Apricot and Walnut Cake
17/11/2023The apricot and walnut cake is a delicious dessert that combines the sweetness and tartness of apricots with the rich flavor and crunchiness of walnuts. Here is the recipe:
Ingredients
- 200 grams of fresh or dried apricots (if they are dried, they need to be rehydrated in water or fruit juice first)
- 150 grams of flour
- 150 grams of sugar
- 100 grams of coarsely chopped walnuts
- 3 eggs
- 100 ml of seed oil or melted butter
- 1 packet of baking powder
- A pinch of salt
- Icing sugar for decorating (optional)
Preparation
- Preheat your oven to 180°C (350°F) and grease a cake tin or line it with parchment paper.
- If you’re using dried apricots, soak them in warm water or fruit juice until they’re soft, then drain them.
- Wash the fresh apricots, remove the stones, and cut them into small pieces.

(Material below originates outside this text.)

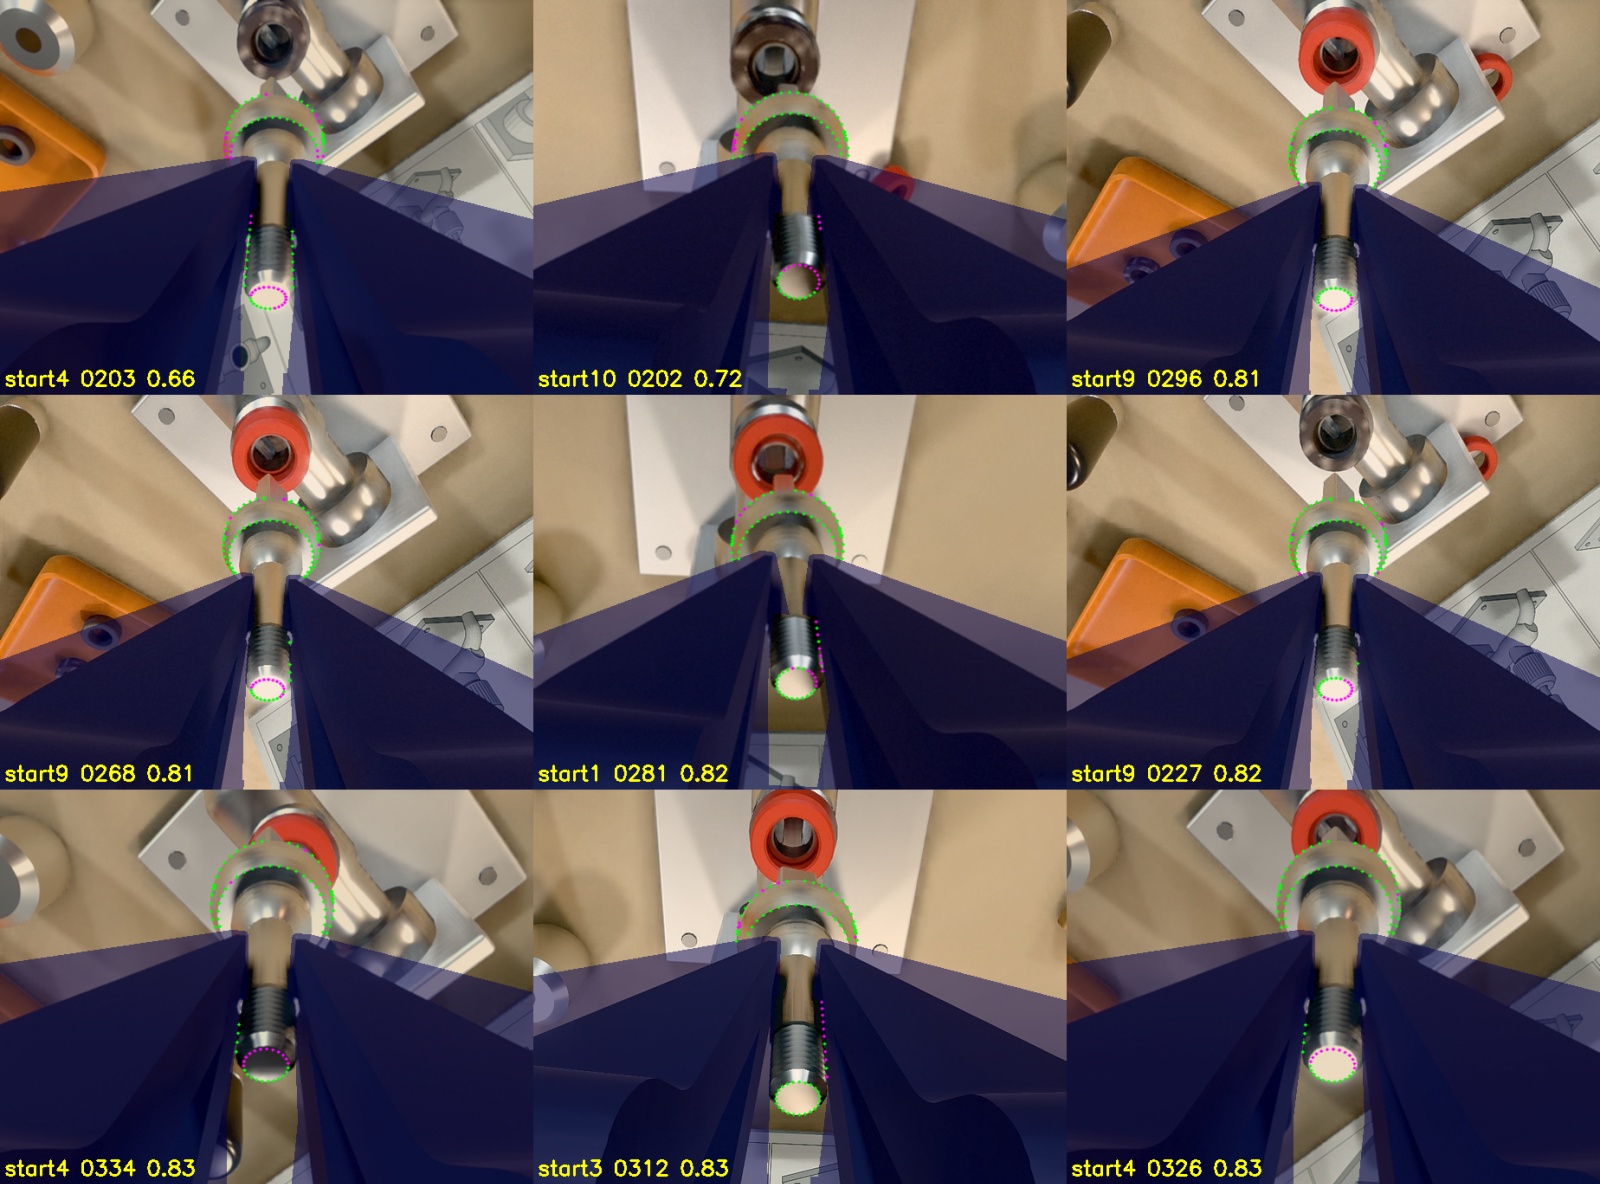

- In a mixing bowl, beat the eggs with the sugar until the mixture is light and fluffy.
- Slowly add the oil or melted butter to the egg mixture, continuing to beat.
- In another bowl, mix the flour with the baking powder and salt, then gently fold this into the wet ingredients until just combined.
- Stir in the chopped apricots and walnuts, making sure they’re evenly distributed throughout the batter.
- Pour the batter into the prepared cake tin and smooth the top with a spatula.
- Bake in the preheated oven for about 40 minutes or until a toothpick inserted into the center comes out clean.
- Allow the cake to cool in the tin for a few minutes before transferring it to a wire rack to cool completely.
- Once cooled, dust with icing sugar if desired before serving.
Trivia
This cake has peasant origins and was often made in the summer season when apricots were ripe and abundant. The walnuts add not only flavor and crunchiness but also nutrients like Omega-3, which pair well with the nutritional profile of apricots rich in vitamin A.
For an entirely Italian touch, you can add a bit of limoncello to the dough or a sprinkle of cinnamon. These tweaks will give the cake an even more inviting aroma and a stronger connection to the Italian confectionery tradition.